Von Michael Stegemann |
    Portrait von Giovanni Battista Bononcini (1670-1747), italienischer Barock-Komponist und Cellist
    Mit Georg Friedrich Händel lieferte sich Giovanni Battista Bononcini in London regelrechte Kompositions-Wettstreite (picture alliance / dpa / Leemage / Luisa Ricciarini)
    Giovanni Battista Bononcini, geboren am 18. Juli 1670 in Modena als Sohn eines Kirchenmusikers, begann seine musikalische Laufbahn als Wunderkind auf dem Violoncello. Mit 18 wurde er Kirchenkapellmeister in Bologna und hätte wohl wie sein jüngerer Bruder Antonio Maria diesen Weg auch weiter beschritten – wäre er nicht Silvio Stampiglia begegnet, einem der angesehensten Opern-Librettisten der Zeit. Stampiglia lockte Bononcini zum Theater und die fünf Opern, die sie gemeinsam zwischen 1692 und ’96 herausbrachten, legten den Grundstein einer Karriere, die Bononcini kreuz und quer durch Europa führte.
    Ruhm weit über Italien hinaus
    Wie der 1695 in Rom uraufgeführte Muzio Scevola stehen alle der rund 60 Opern Bononcinis in der Tradition der barocken opera seria Alessandro Scarlattis: mythologische und historische Stoffe, die einem bunten Kaleidoskop von Affekt-Arien Raum geben – Liebe und Eifersucht, Triumph und Rache, wilde Verzweiflung und zärtliche Hingabe. Es war genau das, was das Publikum wollte; und da Bononcini zudem glänzend für die menschliche Stimme zu komponieren verstand, liebten ihn auch die Sängerinnen und Sänger und trugen maßgeblich dazu bei, dass sein Ruhm bald weit über Italien hinaus strahlte. Von Rom ging er über Venedig nach Wien und wurde Mitglied der Hofkapelle Kaiser Leopolds I. Ein zweijähriges Intermezzo führte ihn 1702/1703 nach Berlin, wo er mehrere Opern für die Königin Sophie Charlotte schrieb – darunter Cefalo e Procride.
    "Bononcinis Genius ermöglichte ihm den Ausdruck zarter und pathetischer Gefühle. Seine Melodien – die reichsten und süßesten, die wir kennen – bezeugen einen ganz eigenen Stil; seine Harmonien sind originell, dabei aber natürlich, und seine Rezitative haben alle Vielfalt der Modulationen, wie wir sie auch im Sprechen verwenden."

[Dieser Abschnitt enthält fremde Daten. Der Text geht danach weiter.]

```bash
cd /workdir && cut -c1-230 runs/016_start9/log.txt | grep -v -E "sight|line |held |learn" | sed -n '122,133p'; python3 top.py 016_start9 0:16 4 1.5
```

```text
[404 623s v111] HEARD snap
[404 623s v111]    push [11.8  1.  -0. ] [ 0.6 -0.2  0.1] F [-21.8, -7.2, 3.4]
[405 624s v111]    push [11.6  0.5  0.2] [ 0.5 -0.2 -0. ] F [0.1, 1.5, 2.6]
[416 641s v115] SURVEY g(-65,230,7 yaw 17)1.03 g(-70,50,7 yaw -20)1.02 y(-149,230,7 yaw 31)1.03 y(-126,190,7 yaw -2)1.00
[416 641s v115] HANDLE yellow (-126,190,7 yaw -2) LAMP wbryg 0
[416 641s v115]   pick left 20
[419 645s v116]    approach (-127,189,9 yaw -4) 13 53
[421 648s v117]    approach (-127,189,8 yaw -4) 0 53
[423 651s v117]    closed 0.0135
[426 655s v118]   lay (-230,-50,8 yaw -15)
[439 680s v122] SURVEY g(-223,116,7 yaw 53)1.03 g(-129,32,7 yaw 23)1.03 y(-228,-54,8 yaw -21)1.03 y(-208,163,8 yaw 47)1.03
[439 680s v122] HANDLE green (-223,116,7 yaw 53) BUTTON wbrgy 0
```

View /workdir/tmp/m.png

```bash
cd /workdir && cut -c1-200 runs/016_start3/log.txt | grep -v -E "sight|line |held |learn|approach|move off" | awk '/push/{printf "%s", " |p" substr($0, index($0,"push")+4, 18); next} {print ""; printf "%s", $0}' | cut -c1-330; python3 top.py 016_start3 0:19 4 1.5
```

    Kompositions-Wettstreit mit Händel
    Das Lob des englischen Musiklexikon-Autors John Hawkins von 1776 zeigt, in wie hohem Ansehen Giovanni Battista Bononcini auch fast 30 Jahre nach seinem Tod noch in Fachkreisen stand. Tatsächlich waren seine Opern und seine wenigstens 350 Kantaten Meisterwerke, wie man sie sonst nur von seinem großen Konkurrenten Georg Friedrich Händel kannte, mit dem er sich in London regelrechte Kompositions-Wettstreite um die Gunst des Publikums lieferte. Nach einigen Reisejahren war Bononcini 1720 nach England gegangen, und zeitweise hatte Händel alle Mühe, mit den Erfolgen des 15 Jahre älteren Italieners Schritt zu halten.
    Vor allem Bononcinis hochvirtuose Kantaten wie Chi d’amor tra le catene waren so sehr in Mode, dass Bononcini kaum mit dem Komponieren nachkam.
    Wenig Weiterentwicklung und Plagiatskandal
    Mit der Zeit jedoch verblasste Bononcinis Ruhm, zumal er sich stilistisch kaum weiterentwickelte; dann kam auch noch ein Plagiatskandal hinzu: Bononcini hatte ein Werk von Antonio Lotti als eigene Komposition ausgegeben und musste London 1733 unrühmlich verlassen. Mit inzwischen 63 Jahren hätte er sich wohl zurückziehen können, doch es trieb ihn weiter: nach Paris, wo er für das renommierte Concert spirituel komponierte; nach Lissabon, wo er Cellolehrer des portugiesischen Königs wurde; und schließlich wieder nach Wien, wo 1737 seine letzte Oper Zenobia kaum mehr Beachtung fand.
    Verarmt und fast vergessen
    Nachdem er bei dubiosen Spekulationen fast sein ganzes Geld verloren hatte und nur dank einer Leibrente der Kaiserin Maria Theresia über die Runden kam, starb Giovanni Battista Bononcini – verarmt und fast völlig vergessen – am 9. Juli 1747 in Wien, neun Tage vor seinem 77. Geburtstag.